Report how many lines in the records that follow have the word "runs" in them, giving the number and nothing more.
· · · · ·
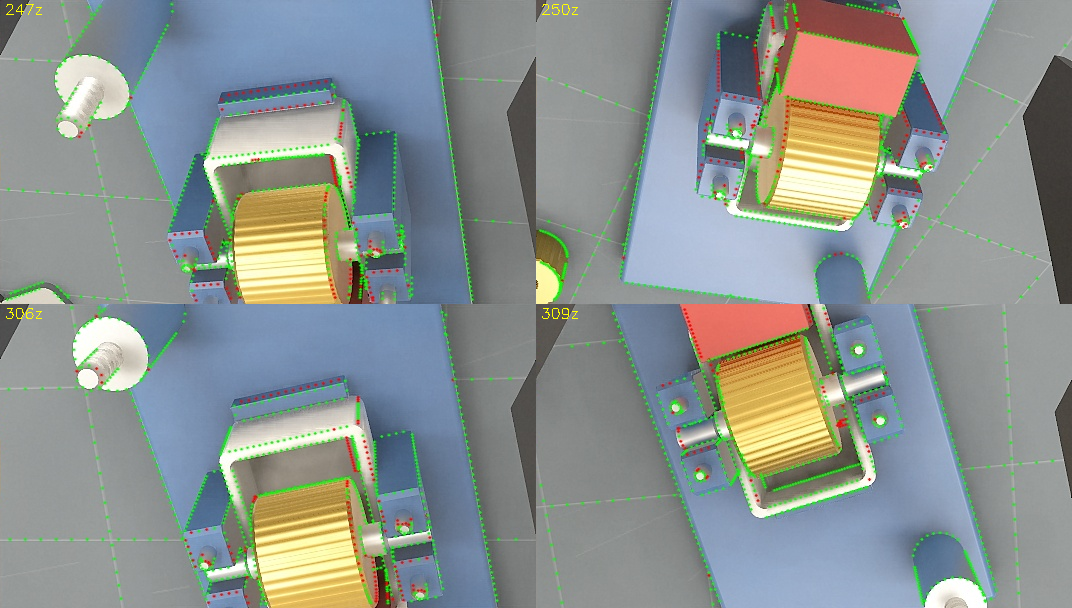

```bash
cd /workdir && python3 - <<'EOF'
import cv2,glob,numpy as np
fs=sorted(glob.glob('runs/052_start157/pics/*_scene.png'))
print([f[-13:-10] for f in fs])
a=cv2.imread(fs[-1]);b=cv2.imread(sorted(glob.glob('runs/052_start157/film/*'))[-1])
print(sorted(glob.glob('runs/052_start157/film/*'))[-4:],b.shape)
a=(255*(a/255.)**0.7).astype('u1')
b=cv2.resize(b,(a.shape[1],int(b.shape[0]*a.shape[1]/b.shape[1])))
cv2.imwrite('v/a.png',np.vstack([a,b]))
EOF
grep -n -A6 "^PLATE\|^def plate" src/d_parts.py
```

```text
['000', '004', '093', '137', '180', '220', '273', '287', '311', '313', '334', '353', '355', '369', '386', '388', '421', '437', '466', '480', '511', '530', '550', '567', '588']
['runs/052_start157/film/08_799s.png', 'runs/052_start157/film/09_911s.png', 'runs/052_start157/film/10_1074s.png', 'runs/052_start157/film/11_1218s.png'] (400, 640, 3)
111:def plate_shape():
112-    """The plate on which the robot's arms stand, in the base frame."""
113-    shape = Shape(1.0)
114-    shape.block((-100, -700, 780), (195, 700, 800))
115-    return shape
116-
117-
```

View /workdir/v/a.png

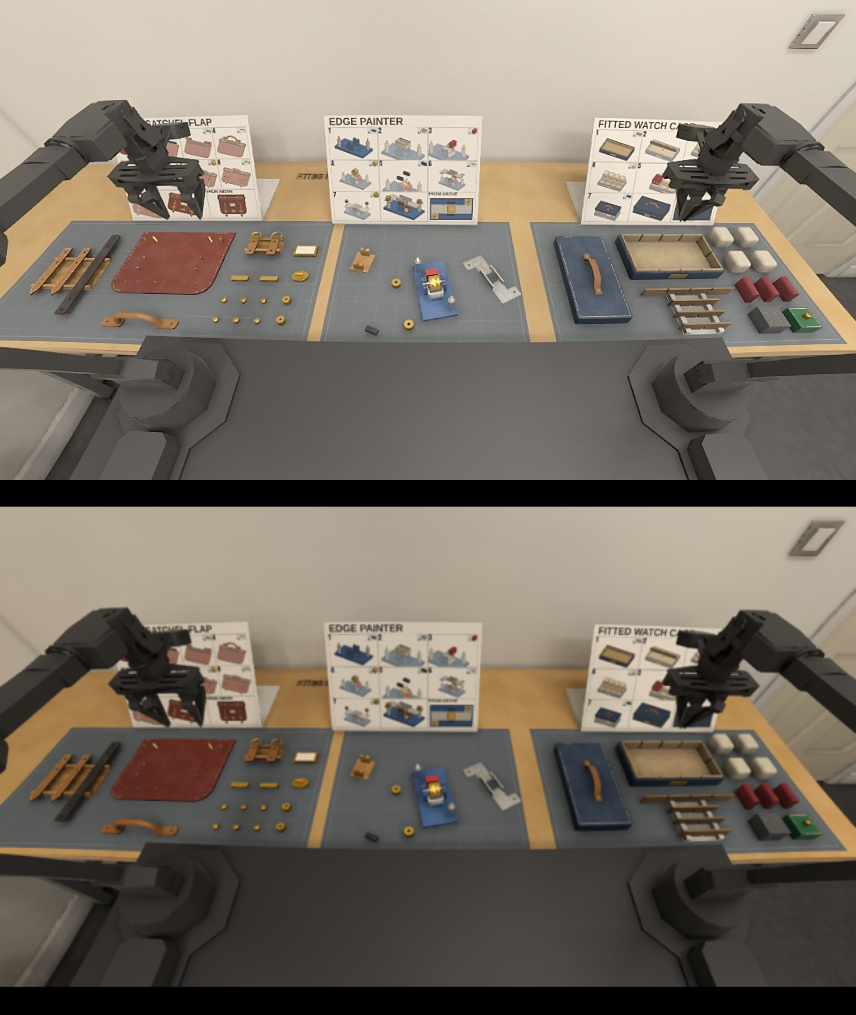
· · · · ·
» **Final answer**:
4